Note that we’re talking about snorkelling tours here — the Similans are also a fantastic diving destination and there’s no shortage of dive companies in the area. It’s also worth mentioning that, unless you charter your own boat, it’s not possible to visit the Similans independently. If you choose to overnight in the islands, you’ll still need to pay a single day rate for a tour company to take you there and pick you up in a speedboat; in other words, you’ll have to pay for a tour whether you want it or not.
On the morning of our tour, a minibus showed up on time to take us to the pier just south of Khao Lak beach. After trying on snorkelling gear and being briefed by Fantastic’s cheery staff, we were shuffled onto a speedboat along with a dozen or so other travellers. The boat had adequate space for everyone and cold drinks, pastries and fresh fruit were offered as we skipped over the Andaman waves. The Similans are around 70 kilometres due west of Khao Lak; the trip takes about one and a half hours if the weather is good.
The word similan means ‘nine’ after the nine islands of the Similan archipelago in the Malay-derived language of the seafaring Moken people. The islands are small, most are spread several kilometres apart, and all are protected as part of the Mu Koh Similan National Park. Visitors are only allowed to set foot on two of the islands — Ko Miang (#4) and Ko Similan (#8) — due to park regulations in place to protect nesting sea turtles and other wildlife.

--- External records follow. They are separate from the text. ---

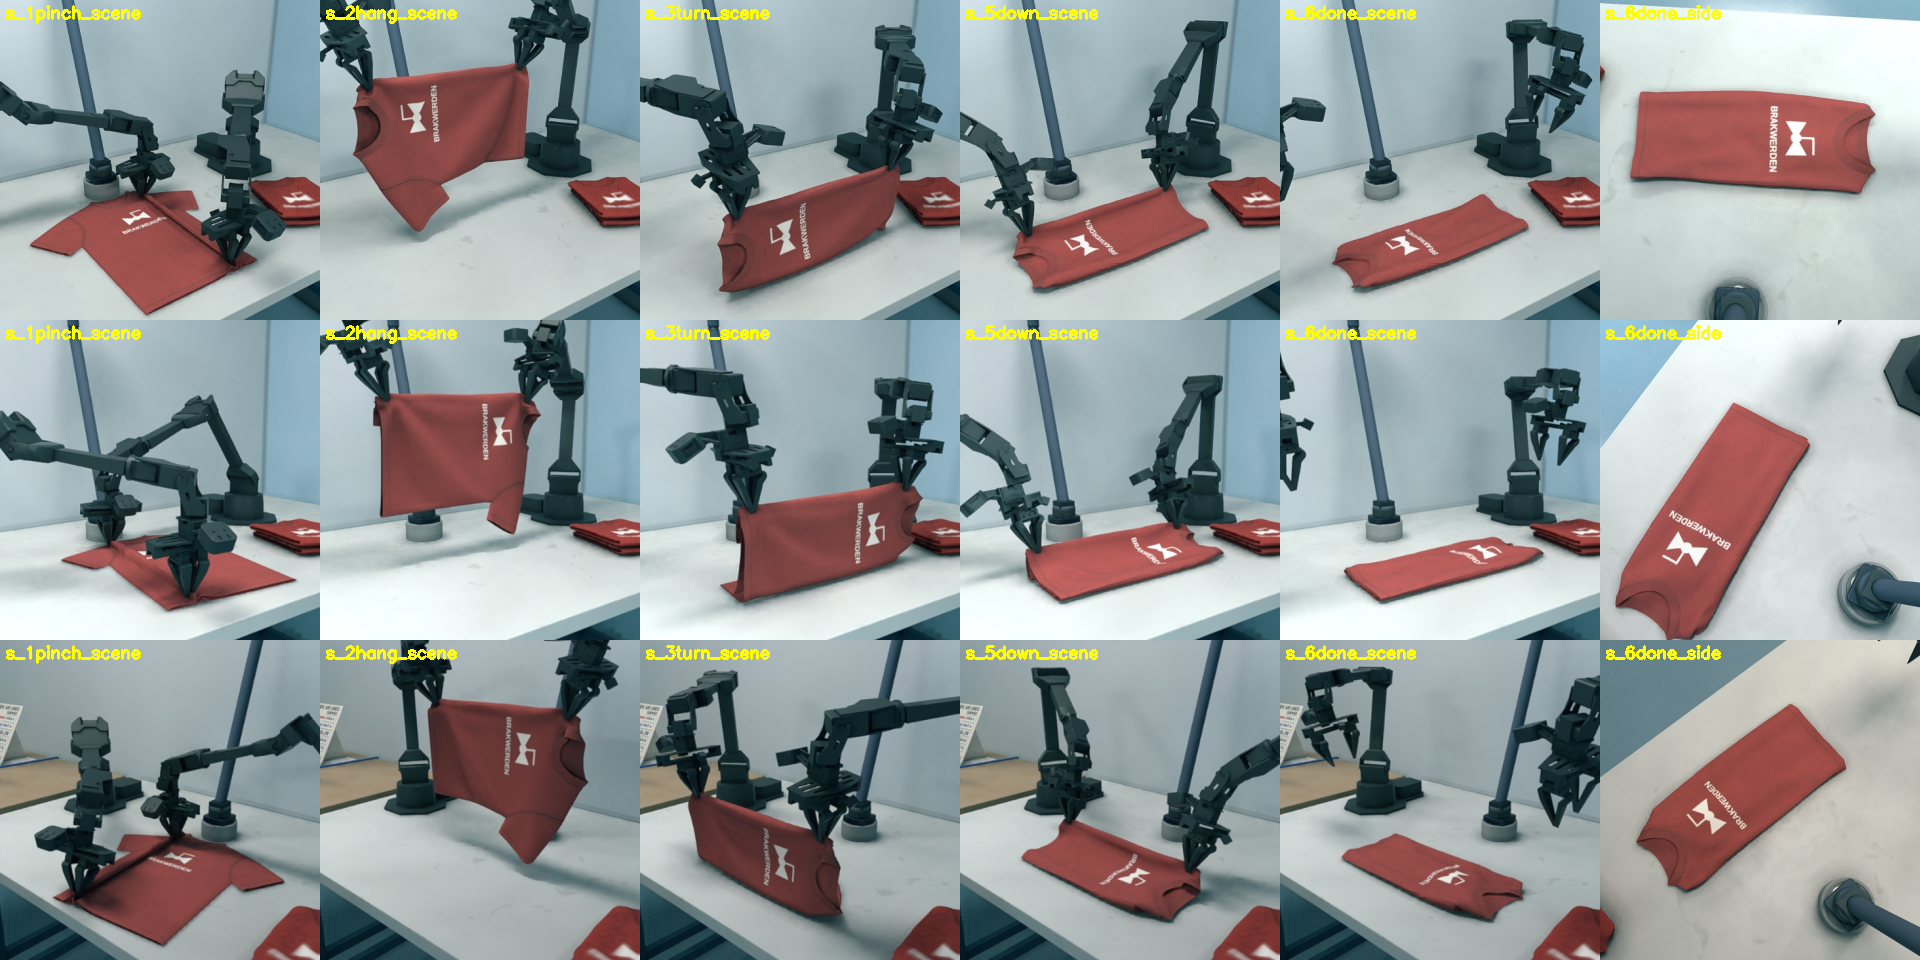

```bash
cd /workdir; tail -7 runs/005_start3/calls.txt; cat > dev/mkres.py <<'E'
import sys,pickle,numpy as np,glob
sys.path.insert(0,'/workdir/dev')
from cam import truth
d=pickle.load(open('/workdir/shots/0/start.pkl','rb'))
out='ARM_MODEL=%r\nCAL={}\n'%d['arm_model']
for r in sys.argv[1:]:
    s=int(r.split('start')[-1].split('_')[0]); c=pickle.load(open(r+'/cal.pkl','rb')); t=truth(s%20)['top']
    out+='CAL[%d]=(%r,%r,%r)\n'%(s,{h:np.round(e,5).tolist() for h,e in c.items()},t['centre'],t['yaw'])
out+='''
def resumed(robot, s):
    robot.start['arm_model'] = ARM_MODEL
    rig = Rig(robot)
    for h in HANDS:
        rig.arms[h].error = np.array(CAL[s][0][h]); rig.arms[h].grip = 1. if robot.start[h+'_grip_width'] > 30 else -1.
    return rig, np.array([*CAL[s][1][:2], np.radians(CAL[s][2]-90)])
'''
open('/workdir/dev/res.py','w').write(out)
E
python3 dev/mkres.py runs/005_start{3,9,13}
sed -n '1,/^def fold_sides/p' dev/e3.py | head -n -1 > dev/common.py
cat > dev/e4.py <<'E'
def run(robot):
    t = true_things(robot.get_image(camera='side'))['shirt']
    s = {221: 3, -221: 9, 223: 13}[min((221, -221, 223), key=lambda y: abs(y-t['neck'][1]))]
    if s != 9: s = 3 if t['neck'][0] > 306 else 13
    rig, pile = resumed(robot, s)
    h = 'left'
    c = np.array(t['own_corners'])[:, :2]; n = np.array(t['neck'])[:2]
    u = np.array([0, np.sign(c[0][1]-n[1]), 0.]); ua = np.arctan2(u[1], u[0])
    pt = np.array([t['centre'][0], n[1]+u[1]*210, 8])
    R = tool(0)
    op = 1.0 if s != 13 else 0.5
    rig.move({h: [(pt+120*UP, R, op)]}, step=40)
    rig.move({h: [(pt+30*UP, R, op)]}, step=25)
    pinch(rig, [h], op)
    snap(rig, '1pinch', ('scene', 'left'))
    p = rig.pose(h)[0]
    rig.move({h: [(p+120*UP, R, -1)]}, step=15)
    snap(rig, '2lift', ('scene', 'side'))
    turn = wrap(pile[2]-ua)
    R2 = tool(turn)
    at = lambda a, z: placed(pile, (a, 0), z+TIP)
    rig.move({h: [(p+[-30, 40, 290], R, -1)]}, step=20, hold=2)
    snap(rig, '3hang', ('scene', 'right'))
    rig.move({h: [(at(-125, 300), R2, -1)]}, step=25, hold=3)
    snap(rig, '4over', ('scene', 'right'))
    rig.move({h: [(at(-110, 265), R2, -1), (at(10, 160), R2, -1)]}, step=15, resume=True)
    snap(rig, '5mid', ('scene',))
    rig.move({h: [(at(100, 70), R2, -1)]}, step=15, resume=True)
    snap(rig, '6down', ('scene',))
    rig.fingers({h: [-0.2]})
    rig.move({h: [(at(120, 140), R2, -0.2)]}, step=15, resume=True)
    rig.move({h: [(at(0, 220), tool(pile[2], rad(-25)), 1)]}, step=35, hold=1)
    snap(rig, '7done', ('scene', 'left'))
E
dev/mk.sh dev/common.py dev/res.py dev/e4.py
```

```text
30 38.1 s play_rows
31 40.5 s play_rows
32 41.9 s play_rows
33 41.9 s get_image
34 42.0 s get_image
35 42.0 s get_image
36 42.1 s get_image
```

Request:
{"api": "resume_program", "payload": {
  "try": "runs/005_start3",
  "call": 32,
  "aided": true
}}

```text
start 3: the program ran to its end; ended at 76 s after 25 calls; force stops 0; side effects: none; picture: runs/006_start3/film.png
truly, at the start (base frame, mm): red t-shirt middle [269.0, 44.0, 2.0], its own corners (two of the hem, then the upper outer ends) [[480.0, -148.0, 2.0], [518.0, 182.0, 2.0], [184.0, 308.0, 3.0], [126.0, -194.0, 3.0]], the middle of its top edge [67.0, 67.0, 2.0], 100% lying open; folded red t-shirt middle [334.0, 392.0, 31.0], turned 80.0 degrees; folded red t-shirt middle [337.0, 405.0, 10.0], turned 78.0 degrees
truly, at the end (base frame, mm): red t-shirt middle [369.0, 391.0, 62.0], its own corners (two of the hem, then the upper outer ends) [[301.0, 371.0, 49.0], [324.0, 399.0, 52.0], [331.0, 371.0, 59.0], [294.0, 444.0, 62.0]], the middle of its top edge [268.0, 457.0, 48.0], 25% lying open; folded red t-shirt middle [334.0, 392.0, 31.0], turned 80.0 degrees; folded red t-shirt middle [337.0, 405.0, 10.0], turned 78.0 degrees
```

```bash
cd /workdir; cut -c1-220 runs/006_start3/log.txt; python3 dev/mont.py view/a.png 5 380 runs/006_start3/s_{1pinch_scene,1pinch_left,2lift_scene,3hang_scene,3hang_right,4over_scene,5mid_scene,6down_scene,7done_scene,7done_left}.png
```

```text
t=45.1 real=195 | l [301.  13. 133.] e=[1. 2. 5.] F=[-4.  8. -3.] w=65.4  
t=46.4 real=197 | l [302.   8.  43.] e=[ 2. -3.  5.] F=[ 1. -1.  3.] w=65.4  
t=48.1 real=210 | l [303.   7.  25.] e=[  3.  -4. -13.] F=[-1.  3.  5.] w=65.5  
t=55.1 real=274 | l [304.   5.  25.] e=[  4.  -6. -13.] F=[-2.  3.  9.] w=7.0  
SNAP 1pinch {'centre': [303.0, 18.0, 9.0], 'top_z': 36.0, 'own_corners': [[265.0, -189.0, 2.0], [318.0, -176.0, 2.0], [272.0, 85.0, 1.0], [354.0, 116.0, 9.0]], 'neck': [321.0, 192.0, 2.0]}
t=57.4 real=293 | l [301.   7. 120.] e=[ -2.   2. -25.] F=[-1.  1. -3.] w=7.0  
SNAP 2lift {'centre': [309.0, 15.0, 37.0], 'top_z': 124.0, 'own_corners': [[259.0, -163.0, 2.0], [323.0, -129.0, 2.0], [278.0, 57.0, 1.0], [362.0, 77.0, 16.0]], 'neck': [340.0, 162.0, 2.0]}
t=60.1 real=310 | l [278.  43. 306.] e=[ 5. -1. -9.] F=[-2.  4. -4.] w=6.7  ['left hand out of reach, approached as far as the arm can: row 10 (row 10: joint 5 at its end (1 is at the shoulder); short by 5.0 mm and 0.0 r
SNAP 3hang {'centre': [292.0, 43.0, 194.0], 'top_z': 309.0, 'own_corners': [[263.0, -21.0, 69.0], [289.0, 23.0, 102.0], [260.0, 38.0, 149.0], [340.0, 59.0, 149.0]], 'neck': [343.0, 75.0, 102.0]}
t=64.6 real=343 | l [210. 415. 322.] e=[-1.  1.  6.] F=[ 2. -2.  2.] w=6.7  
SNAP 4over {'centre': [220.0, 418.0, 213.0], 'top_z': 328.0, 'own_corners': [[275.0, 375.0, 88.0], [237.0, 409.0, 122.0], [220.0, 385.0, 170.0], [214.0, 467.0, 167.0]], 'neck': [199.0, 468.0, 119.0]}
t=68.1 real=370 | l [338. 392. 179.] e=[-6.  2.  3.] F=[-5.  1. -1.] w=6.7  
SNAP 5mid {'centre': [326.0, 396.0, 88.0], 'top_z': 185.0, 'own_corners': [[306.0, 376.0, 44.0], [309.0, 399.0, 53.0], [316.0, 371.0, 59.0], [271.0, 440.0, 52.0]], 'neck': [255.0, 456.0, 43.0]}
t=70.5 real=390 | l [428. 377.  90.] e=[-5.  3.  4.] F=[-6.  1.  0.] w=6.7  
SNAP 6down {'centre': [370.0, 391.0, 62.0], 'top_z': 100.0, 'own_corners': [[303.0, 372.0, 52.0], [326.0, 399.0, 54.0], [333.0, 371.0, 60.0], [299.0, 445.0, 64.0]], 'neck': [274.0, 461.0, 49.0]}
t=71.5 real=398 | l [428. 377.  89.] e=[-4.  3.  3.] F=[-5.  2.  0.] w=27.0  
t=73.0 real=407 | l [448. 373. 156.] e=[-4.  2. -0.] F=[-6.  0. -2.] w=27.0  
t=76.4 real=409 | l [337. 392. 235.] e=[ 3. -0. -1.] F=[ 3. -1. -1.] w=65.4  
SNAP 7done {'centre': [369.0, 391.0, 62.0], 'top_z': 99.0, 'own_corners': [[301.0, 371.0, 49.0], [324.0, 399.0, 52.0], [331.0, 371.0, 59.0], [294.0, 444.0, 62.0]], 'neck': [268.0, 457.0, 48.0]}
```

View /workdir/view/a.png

After arriving at Ko Miang right on schedule around 10:30, we were given about an hour to relax on the beach, do some snorkelling or hike up to a viewpoint before lunch. We opted for the viewpoint, relying on a network of fixed ropes to surmount especially steep sections. While not too difficult for the average hiker, we found out that it’s a daunting climb for the average hiker wearing flip flops.
Due to the time restraints — and the old flips on our feet — we were forced to turn back before making it to the top, but the “wows” we could hear from those who did get there made the views sound pretty darn good. When we returned to the beach, a tasty buffet lunch of Thai curries, stir-fries, grilled chicken and rice was waiting.
To avoid feeling rushed, we recommend camping out or renting a bungalow on either Ko Miang or Ko Similan, the former being the more central and quieter of the two and the latter offering the best beach but also a more crowded atmosphere. Keep in mind that the national park’s staff are not too helpful and the food served in the national park restaurants with limited opening hours is reportedly not too good, so anything more than a night or two might get dull.
Within 10 minutes of being whisked back onto the boat after lunch we were snorkelling off the coast of Ko Payu (#7). Much of the coral appeared light greyish in colour due to coral bleaching in recent years, but bright tropical fish illuminated by rays of sun that pierced the cerulean water made it a memorable 30-minute snorkel. It’s still possible to see thriving, technicolour coral around the Similans, but you’ll need to put on a tank to get to it.
After the last of 15 smiling faces emerged from the water, our boat cruised to the second snorkelling site in a calm cove surrounded by the dramatic windswept boulders of Ko Ba-Ngu (#9). The underwater scenery was similarly stunning here, but this dip proved to be the highlight of the day thanks to a handful of the area’s long-term residents swimming over to meet us.
After swimming with several not-so-shy green sea turtles, we hopped back on the boat to hopefully catch a photo of one for you, dear Travelfish readers.
Back on the boat, we headed north to the largest of the islands, Ko Similan (#8) itself, where we found the Similans’ signature landmark — Donald Duck rock — perched over a gorgeous bay with the same name. Looming high on the smooth, sloped cliffs above the bay, this enormous oval boulder looks as though its been itching to jump for the last several thousand years but hasn’t quite mustered the courage.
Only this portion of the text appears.